And even if you are seeing that heaven and Earth please as introductory to a section, it is beginning a second short section that recaps gods creation of the heavens and Earth. That in no way does damage to the introductory sentence that introduced the creation of man in the last of chapter 2, beginning in verse 7.

And can you offer some commentary or scholarly reference that it must be interpreted as an introductory phrase? I haven't seen that. Ever.

I have seen references to repetition used to begin and end thoughts in Semetic writing--used a LOT in Proverbs, Psalms, Biblical history sections...

The phrase "genealogical annals", or thulduth.

I mispoke earlier, off of memory, and that phrase does not occur in Genesis 1. It occurs throughout the rest of Genesis, and is always forward-looking. That is, of the ten times that 'thulduth' is used in Genesis, the tale follows 'thulduth', and never precedes it.

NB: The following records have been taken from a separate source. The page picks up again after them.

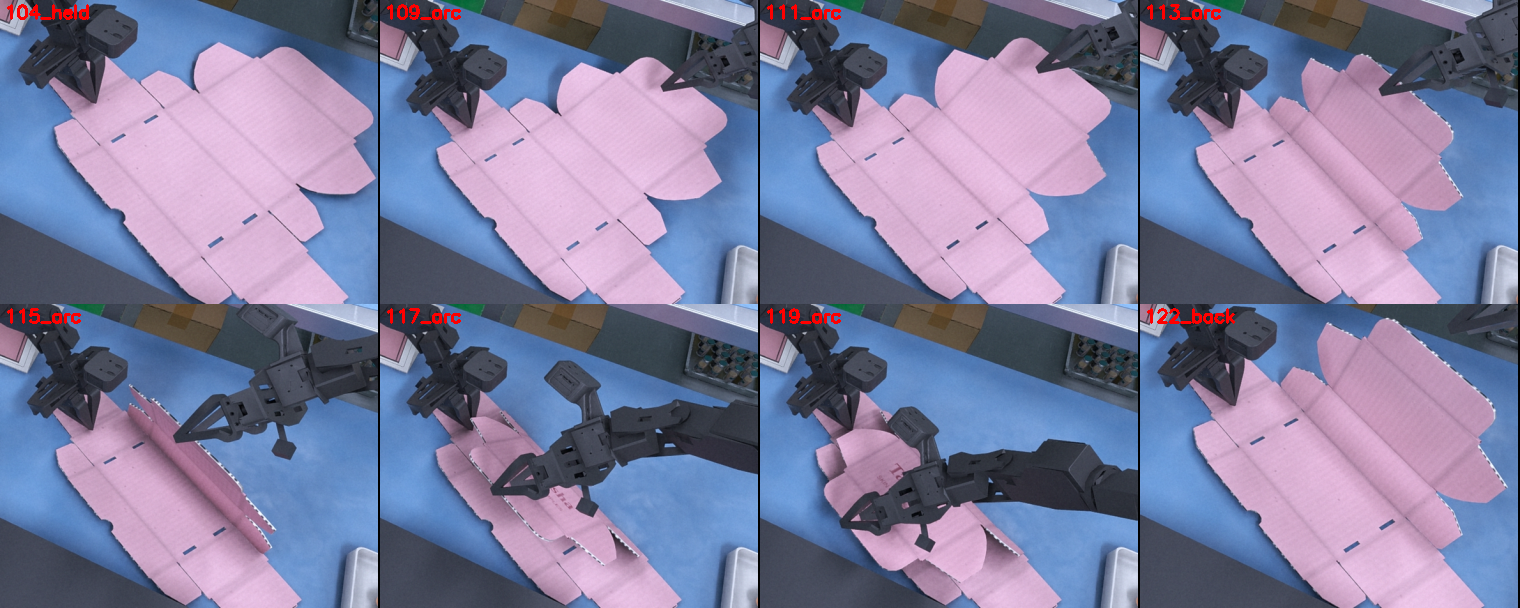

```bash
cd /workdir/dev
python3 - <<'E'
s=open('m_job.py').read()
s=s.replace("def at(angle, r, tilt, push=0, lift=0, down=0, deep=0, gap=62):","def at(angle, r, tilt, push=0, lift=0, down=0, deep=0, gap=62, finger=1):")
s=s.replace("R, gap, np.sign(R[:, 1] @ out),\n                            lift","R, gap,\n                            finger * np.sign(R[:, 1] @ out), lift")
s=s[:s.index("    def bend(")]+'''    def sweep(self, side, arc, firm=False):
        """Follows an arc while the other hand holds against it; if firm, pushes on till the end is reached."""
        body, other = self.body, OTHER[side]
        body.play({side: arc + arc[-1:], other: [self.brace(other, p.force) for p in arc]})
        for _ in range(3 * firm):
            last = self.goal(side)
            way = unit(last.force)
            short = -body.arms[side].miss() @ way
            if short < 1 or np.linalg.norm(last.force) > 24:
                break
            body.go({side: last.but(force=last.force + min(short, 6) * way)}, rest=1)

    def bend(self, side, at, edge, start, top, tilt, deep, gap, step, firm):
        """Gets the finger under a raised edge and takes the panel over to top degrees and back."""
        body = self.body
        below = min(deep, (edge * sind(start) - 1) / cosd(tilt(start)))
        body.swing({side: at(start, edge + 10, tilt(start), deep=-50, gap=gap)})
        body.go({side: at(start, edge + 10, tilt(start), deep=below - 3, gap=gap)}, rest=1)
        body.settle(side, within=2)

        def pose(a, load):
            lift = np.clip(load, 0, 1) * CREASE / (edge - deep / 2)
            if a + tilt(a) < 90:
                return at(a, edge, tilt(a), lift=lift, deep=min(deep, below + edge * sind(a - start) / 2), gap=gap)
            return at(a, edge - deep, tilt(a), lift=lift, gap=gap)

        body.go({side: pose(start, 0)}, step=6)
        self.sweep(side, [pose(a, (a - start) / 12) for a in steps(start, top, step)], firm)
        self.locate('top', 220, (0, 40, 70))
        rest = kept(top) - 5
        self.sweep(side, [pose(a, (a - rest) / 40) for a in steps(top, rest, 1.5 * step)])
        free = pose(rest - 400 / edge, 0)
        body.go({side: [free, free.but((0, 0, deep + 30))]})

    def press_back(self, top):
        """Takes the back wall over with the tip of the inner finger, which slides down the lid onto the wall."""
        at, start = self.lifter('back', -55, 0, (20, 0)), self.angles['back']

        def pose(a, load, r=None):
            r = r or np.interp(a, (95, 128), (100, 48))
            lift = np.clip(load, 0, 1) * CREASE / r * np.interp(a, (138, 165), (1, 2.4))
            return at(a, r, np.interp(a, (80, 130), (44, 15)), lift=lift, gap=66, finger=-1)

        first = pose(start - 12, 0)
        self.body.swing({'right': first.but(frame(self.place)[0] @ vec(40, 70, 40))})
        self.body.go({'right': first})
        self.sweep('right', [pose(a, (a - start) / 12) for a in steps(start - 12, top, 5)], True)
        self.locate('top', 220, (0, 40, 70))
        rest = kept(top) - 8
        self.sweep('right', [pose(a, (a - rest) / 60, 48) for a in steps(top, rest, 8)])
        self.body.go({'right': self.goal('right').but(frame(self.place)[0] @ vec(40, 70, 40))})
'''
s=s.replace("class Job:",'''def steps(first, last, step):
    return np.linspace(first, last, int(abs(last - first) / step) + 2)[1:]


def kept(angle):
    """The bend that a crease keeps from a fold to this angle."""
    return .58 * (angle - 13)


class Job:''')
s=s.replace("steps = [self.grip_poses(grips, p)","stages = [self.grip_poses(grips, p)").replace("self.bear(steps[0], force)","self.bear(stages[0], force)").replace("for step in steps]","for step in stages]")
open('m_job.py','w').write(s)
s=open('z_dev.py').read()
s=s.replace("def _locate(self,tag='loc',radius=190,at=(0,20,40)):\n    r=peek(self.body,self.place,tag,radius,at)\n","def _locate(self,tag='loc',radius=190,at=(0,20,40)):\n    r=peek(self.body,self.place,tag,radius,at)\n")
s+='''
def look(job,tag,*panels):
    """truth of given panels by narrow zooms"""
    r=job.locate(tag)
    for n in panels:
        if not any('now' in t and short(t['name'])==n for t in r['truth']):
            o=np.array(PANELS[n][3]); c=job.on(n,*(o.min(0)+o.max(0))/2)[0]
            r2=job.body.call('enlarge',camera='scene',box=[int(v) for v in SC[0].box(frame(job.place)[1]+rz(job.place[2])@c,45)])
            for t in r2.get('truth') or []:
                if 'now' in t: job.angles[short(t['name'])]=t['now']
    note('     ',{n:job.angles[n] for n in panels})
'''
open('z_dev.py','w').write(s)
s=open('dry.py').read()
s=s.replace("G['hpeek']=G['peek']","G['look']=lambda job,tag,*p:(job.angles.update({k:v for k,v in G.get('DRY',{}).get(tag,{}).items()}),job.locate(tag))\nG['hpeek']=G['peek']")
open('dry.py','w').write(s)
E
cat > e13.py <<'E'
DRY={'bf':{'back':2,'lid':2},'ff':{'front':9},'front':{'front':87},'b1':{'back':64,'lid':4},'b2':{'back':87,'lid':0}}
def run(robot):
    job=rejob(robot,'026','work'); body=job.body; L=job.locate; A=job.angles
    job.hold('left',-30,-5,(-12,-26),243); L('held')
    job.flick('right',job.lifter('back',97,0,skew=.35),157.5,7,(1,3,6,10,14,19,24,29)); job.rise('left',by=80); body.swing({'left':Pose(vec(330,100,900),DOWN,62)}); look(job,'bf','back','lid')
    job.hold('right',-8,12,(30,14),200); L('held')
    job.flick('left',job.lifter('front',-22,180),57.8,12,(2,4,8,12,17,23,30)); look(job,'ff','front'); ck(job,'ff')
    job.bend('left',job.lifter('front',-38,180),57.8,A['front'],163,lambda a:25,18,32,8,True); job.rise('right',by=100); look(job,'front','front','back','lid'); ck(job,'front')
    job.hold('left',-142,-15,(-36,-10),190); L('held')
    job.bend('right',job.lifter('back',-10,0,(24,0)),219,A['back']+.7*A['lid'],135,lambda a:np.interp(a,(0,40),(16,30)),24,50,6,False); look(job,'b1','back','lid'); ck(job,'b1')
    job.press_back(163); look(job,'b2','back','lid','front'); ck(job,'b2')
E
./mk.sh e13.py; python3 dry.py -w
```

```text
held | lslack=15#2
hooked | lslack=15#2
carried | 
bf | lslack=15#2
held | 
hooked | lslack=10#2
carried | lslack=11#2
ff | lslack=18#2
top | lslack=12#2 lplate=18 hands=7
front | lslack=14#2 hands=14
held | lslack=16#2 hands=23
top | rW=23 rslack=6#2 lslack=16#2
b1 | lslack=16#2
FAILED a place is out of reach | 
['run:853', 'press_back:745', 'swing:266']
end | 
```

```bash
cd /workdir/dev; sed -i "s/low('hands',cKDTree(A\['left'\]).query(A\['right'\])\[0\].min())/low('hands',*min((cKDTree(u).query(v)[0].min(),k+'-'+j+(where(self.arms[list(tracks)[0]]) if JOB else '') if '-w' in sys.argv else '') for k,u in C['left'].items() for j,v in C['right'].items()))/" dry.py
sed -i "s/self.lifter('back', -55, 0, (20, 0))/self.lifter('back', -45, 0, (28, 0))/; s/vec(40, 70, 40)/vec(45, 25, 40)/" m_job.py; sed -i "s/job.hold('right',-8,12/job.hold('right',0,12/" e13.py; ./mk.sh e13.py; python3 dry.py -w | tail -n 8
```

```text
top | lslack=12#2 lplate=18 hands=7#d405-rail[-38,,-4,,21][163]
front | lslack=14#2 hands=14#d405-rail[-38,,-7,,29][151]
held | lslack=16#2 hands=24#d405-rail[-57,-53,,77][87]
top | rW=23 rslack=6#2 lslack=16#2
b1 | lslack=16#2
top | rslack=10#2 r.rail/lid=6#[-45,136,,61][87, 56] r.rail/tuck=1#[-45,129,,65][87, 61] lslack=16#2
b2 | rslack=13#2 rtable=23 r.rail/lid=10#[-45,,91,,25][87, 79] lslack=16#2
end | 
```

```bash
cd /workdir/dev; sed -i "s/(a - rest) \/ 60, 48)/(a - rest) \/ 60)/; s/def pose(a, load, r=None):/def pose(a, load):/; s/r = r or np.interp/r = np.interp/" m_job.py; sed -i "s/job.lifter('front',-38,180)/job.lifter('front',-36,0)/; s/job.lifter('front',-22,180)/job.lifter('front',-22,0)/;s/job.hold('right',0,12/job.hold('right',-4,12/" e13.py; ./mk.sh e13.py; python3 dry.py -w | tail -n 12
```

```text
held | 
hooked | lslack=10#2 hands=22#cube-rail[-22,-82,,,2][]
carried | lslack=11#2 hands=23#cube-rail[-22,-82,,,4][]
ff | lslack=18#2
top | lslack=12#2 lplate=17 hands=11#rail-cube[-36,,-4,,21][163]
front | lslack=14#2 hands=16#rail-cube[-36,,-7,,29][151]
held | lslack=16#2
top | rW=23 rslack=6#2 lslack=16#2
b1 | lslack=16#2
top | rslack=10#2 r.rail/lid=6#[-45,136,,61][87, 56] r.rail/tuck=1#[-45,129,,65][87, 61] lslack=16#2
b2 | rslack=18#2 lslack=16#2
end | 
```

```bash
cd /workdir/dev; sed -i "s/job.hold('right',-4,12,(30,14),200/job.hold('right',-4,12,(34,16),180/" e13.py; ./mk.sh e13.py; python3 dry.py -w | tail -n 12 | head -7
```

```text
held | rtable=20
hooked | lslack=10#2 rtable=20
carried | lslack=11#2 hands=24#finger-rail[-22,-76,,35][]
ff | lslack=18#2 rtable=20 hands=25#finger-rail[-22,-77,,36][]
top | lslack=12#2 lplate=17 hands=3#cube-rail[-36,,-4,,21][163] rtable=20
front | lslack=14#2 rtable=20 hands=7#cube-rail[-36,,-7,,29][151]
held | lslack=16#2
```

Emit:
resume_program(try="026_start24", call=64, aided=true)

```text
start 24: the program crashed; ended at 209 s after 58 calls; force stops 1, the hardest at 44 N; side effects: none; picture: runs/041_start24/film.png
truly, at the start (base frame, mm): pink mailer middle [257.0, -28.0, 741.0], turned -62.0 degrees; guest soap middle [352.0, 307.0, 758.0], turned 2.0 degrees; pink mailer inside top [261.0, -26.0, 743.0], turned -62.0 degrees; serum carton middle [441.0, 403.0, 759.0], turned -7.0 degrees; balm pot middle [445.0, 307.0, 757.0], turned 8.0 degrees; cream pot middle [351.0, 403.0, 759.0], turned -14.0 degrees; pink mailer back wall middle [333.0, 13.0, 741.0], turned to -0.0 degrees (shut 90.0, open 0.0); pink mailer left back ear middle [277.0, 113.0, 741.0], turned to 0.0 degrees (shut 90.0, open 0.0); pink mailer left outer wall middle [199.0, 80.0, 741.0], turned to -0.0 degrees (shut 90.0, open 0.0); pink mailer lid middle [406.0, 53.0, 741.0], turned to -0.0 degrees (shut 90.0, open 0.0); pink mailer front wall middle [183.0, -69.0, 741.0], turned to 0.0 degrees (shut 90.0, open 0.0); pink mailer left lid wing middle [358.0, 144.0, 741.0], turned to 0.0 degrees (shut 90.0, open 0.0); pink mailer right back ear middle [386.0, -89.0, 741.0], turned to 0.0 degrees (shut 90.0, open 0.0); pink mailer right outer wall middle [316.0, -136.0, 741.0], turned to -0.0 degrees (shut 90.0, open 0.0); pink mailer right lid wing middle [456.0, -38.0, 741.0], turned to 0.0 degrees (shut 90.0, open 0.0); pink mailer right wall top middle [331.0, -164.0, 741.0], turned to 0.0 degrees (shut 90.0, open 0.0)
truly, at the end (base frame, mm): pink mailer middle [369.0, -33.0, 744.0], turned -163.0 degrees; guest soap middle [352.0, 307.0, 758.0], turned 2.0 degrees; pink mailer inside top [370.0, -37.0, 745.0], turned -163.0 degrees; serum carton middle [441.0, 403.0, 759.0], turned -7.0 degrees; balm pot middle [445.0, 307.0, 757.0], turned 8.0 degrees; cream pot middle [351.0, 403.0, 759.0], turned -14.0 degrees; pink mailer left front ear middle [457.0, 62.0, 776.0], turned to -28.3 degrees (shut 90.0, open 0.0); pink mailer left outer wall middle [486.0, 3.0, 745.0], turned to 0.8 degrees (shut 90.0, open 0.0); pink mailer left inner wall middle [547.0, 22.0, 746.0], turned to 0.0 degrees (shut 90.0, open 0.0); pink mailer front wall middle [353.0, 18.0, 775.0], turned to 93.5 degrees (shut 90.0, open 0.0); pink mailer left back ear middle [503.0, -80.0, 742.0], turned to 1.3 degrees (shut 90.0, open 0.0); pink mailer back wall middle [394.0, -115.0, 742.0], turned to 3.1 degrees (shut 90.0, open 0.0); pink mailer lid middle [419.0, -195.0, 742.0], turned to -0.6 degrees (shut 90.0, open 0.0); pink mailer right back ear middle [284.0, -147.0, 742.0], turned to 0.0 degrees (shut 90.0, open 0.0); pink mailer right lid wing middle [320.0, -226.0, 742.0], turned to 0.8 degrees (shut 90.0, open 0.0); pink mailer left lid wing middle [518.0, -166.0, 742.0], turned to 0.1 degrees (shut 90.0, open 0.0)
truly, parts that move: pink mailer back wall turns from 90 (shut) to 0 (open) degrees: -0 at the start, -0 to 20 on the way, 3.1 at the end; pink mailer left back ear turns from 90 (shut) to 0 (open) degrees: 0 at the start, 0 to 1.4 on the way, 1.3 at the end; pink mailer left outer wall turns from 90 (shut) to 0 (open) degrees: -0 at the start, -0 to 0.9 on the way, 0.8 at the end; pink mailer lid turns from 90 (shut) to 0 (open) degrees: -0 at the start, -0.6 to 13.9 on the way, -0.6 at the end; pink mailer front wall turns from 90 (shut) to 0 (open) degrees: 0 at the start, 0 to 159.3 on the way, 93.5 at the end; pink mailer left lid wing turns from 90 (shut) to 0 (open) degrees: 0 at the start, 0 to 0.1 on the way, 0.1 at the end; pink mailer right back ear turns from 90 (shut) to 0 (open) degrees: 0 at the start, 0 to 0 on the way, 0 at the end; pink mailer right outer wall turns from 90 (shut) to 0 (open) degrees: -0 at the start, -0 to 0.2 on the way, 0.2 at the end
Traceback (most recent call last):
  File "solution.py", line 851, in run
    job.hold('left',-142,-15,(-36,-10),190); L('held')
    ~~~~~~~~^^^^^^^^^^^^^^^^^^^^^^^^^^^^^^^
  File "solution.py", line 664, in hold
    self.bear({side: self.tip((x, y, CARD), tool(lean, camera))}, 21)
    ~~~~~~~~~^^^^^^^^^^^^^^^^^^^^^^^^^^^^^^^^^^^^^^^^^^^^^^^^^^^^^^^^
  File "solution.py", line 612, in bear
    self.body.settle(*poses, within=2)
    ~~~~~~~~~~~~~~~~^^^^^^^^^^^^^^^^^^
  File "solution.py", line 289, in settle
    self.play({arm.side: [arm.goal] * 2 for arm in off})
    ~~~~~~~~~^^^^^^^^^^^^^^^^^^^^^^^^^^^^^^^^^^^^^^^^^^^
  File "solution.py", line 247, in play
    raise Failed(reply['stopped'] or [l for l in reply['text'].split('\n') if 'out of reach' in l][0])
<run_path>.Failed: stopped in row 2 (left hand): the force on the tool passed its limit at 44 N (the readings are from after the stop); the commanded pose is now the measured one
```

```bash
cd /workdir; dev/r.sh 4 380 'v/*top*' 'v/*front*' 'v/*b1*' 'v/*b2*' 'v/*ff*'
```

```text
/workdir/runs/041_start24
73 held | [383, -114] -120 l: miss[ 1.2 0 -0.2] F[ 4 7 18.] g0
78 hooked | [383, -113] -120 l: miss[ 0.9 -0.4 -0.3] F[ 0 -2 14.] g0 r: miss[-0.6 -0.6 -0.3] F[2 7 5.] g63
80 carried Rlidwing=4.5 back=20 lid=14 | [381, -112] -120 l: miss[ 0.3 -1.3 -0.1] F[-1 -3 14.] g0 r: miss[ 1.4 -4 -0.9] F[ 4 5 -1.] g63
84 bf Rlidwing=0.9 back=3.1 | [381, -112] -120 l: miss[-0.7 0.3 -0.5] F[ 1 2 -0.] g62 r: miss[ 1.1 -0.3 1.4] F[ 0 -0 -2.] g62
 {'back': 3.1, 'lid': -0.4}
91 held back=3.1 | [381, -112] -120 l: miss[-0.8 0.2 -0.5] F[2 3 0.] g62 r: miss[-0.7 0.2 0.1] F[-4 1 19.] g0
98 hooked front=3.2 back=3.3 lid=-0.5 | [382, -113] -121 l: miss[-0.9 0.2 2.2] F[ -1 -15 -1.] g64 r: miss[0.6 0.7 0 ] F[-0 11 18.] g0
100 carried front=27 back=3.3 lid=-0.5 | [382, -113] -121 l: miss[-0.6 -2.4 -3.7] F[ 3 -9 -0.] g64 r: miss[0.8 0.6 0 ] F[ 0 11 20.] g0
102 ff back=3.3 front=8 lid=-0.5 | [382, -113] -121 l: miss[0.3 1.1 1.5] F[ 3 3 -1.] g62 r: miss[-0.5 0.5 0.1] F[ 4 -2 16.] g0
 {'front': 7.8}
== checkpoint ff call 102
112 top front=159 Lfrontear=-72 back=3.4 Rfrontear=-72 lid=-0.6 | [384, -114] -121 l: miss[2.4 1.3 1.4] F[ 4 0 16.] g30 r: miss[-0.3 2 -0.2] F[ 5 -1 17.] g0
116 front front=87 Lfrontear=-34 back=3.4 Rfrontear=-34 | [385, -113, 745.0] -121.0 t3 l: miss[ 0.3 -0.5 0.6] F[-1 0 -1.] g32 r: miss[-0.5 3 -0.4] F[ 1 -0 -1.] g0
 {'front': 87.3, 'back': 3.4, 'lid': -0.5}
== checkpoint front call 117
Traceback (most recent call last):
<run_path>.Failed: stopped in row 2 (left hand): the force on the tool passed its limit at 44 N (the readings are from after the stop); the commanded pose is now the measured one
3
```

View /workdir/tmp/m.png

5:1 This is the record of the descendants...(and, the list of the descendants follows)

6:9 This is the descendants of Noah...(and, the list of descendants follows)

10:1 This is the descendants of Noah's son...(and, the list of descendants follows)

11:10 This is the descendants of Shem...

11:27 This is the descendants of Terah...

25:12 This is the descendants of Abraham's son...

25:19 This is the descendants of Isaac...

36:1 This is the descendants of Esau...

37:2 This is the story of the family of Jacob...(and, the story follows)

It would be odd for Genesis 2:4 to be retroactive, when the other 9 times this is used in Genesis it is forward-looking.

As for sources, pick up any Catholic Bible and look at the footnote for Gen 2:4. Search for a Hebrew interlinear Bible online and you can find all ten instances of "thulduth".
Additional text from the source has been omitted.